A crescere, sottolinea Rozza, sono soprattutto gli episodi più gravi: +60% per il livello massimo in base alla scala australiana diffusa nel 2019 agli ospedali lombardi, l’”aggressione estrema” definita come “attacco con uso di arma” e / o “risultante la morte”.

Tra Milano e hinterland ne sono stati segnalati tre nel 2021 e due fino a maggio 2022. Subito sotto c’è l’”aggressione severa”: +54%.

E se per le aggressioni fisiche più lievi l’aumento è più contenuto (+3% e +35%), al capitolo “minacce e intimidazioni” la previsione è di vederle più che raddoppiare (+105%) rispetto al 2021.

In alcune Aziende sanitarie pubbliche lombarde l’incremento delle aggressioni sfiora il +130%.
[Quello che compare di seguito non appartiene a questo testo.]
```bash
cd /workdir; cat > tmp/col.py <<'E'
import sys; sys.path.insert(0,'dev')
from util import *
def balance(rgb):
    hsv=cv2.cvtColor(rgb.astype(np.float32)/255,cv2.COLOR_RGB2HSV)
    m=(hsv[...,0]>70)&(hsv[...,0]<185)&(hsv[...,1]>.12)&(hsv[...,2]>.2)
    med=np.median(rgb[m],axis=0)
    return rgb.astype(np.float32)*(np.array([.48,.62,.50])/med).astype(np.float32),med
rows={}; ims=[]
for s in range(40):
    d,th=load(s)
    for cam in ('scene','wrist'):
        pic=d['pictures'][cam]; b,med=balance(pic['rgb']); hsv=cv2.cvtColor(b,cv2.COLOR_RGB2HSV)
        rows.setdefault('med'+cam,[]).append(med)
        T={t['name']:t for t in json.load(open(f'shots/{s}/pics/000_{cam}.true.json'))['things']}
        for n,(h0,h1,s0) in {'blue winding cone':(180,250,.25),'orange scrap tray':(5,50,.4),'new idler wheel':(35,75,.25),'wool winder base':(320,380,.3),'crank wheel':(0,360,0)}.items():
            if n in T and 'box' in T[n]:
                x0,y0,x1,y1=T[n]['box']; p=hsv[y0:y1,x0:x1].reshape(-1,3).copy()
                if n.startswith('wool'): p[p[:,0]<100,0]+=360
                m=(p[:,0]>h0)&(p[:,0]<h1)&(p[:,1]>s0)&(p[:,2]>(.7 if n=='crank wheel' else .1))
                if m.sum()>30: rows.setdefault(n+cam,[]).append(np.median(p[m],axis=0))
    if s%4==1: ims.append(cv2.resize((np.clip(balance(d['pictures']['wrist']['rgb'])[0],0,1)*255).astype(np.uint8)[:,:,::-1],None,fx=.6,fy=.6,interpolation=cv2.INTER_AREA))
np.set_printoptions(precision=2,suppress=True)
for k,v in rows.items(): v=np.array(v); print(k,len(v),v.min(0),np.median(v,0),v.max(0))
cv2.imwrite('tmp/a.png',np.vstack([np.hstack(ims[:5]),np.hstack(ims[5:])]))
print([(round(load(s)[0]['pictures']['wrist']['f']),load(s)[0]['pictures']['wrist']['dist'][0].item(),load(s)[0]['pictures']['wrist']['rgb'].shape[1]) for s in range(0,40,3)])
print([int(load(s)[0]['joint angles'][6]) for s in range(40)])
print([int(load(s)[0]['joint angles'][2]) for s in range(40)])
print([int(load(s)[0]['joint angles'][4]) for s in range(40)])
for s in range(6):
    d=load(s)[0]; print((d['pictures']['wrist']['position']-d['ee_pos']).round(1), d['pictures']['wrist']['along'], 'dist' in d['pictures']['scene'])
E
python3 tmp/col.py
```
In base alle proiezioni presentate da Rozza insieme al capogruppo dem Fabio Pizzul, alcune Asst dell’hinterland registrano aumenti sopra la media: +128% alla Rhodense, +107% alla Melegnano-Martesana, +186% alla Nord Milano (che però ha numeri più piccoli), ma la consigliera avverteche una classifica sarebbe fuorviante.

“Non c’è un monitoraggio vero di Regione – accusano dal Partito Democratico -, gli eventi potrebbero essere molti di più e alcune strutture potrebbero semplicemente segnalarli correttamente”. Occorre comunque chiedersi “se ci sia un problema” al Salvini di Garbagnate, cento aggressioni l’anno scorso e altre 69 in cinque mesi, o al Niguarda, che ha registrato tre episodi “estremi” e otto “severi” in un anno e mezzo; e se è vero che il suo pronto soccorso fa un quinto degli accessi della città, è anche vero, sottolinea Rozza, che dei tre attacchi armati del 2021 uno è avvenuto nei servizi territoriali dell’Ats Milano.

“Bisogna approfondire, sapere quali sono i reparti più a rischio e formare il personale; deve diventare una priorità dei direttori generali. In un anno la Giunta ha solo nominato il tavolo tecnico per stendere le linee guida” – aggiungono dal PD.

Alla fine le aggressioni diventano motivo di “casciara” tra centro-sinistra e centro-destra, mentre nessuno interviene.

La replica arriva da Luca Bernardo, già candidato sindaco del centrodestra a Milano, ma anche primario di Pediatria al Fatebenefratelli. Che non nega l’aumento delle aggressioni, ma accusa il Pd di “scoprire il problema sicurezza” solo “ora in campagna elettorale, colpevolizzando la Regione Lombardia che per prima in Italia ha stanziato un milione e mezzo di euro per installare circa 850 dashcam e bodycam sulle ambulanze”.